Живописец душ (Фальконес де Сьерра) - страница 90

Далмау восхищался Касасом и Рузиньолом, крупнейшими представителями авангарда, а значит, каталонского модерна в живописи, но и не отрицал заслуг художников, а главное, архитекторов, принадлежавших к кружку «Льюков», устав которого запрещал его членам писать обнаженную женскую натуру, – Бассегоды, Саньера, Пуч-и-Кадафалка и Гауди, зодчего, вселявшего движение в камни. Как можно не относить Гауди к модерну?

– Разница в том, – заметил преподобный Жазинт во время одной из бесед, которые они вели у пиаристов, – что «Льюки» – не радикалы, как эти утратившие веру поклонники беспорядка и распущенности, царящих в Париже.

– Стало быть, вы считаете, преподобный, – возразил Далмау даже с некоторым напором, – что Саграда Фамилия или дом Кальвета Гауди – не авангард, не радикальный переворот? Что здания Пуча или Доменека – не модерн, раз они не богема, а порядочные люди?

– Истинный модерн, – высказался под конец пиарист, – можно найти в благочестии, в религиозном чувстве, с которыми «Льюки» подходят к искусству, а не в духовных исканиях тех, что называют себя модернистами лишь потому, что отрекаются от своей истории, своих обычаев и признают хорошим все новое, неизведанное, часто не задумываясь о последствиях.

Далмау умолк, не желая оспаривать такое чуть ли не мистическое понятие об искусстве, высказанное человеком, которому он с каждым днем все больше симпатизировал.

Так или иначе, соратники учителя по кружку с энтузиазмом приняли предложение устроить выставку рисунков Далмау. «Такое видение, – определил один из них рисунки, представленные правлению общества, – погружает нас в Барселону нищих, тогда как другая Барселона погрязла в пошлых удовольствиях.
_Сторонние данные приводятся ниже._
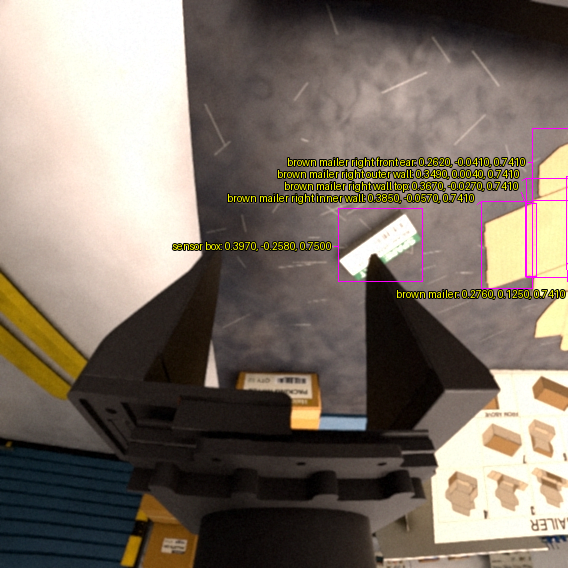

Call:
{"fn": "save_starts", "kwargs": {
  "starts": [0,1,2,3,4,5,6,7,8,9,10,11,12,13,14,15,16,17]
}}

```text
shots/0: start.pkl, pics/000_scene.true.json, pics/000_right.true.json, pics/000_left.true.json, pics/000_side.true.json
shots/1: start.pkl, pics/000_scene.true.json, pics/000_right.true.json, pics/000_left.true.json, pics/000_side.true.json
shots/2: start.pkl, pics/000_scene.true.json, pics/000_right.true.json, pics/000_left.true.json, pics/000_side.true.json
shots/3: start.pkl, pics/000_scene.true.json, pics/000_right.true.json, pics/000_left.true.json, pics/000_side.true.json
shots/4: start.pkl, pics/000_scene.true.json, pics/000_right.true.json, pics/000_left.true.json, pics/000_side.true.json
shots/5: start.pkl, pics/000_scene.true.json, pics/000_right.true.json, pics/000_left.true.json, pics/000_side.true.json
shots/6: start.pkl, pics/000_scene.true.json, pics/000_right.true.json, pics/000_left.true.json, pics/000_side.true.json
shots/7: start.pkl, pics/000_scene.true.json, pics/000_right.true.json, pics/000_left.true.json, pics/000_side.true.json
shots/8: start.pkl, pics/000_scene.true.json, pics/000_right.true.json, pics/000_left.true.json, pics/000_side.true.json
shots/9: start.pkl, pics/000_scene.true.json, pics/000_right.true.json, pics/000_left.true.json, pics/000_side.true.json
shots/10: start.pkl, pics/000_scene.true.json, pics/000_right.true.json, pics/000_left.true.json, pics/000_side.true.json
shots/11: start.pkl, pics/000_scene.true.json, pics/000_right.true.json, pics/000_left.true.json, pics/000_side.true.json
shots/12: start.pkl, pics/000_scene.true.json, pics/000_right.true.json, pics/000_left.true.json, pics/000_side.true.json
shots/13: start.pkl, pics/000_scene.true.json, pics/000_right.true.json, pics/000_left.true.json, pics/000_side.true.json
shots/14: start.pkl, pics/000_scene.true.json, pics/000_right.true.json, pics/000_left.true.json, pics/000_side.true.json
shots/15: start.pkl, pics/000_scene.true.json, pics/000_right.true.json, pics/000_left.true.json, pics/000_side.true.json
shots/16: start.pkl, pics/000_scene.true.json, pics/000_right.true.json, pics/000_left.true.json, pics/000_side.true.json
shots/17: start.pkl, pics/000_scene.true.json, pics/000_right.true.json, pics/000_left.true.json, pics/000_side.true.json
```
Такая выставка может в ком-то пробудить совесть». «Надо бы тебе вернуться к преподобному Жазинту, – сообщив хорошую новость, дон Мануэль не упустил случая сделать попытку настоять на своем, – твоя карьера может во многом зависеть от этого. Я сказал в Обществе, что ты готовишься принять веру, без этого они вряд ли бы согласились устроить выставку безбожника».

Далмау что-то промычал в знак согласия; у него не было ни малейшего намерения снова идти слушать проповеди. В последние месяцы его жизнь ограничивалась работой на фабрике изразцов и рисунками, которые он делал по ночам в обществе Маравильяс и trinxerairе, которого выбирал для очередного сеанса.

Он мало виделся с матерью. Приходил на рассвете, когда та спала. Потом, за завтраком, они пытались завязать разговор, но вид пустого стула, где раньше сидела Монсеррат, повергал их в молчание. Далмау знал, что Эмма продолжает постоянно навещать Хосефу, возможно пытаясь заменить ей погибшую дочь. Не было дня, когда он не думал об Эмме, не прокручивал в голове удар кулаком, пьянку, презрение и унижение, угрозы и предупреждения кузена… Далмау пытался увидеться с ней и думал сделать это снова. Замечал, однако, что чувства его остывают, хотя иногда он вдруг ощущал болезненный укол при воспоминании о девушке. В такие минуты он расспрашивал мать, но та отвечала уклончиво. «Должно пройти время», – заявляла Хосефа, кладя конец разговору и нажимая на педаль швейной машинки. Далмау не мог понять, имела ли она в виду скорбную память о Монсеррат или его разрыв с Эммой.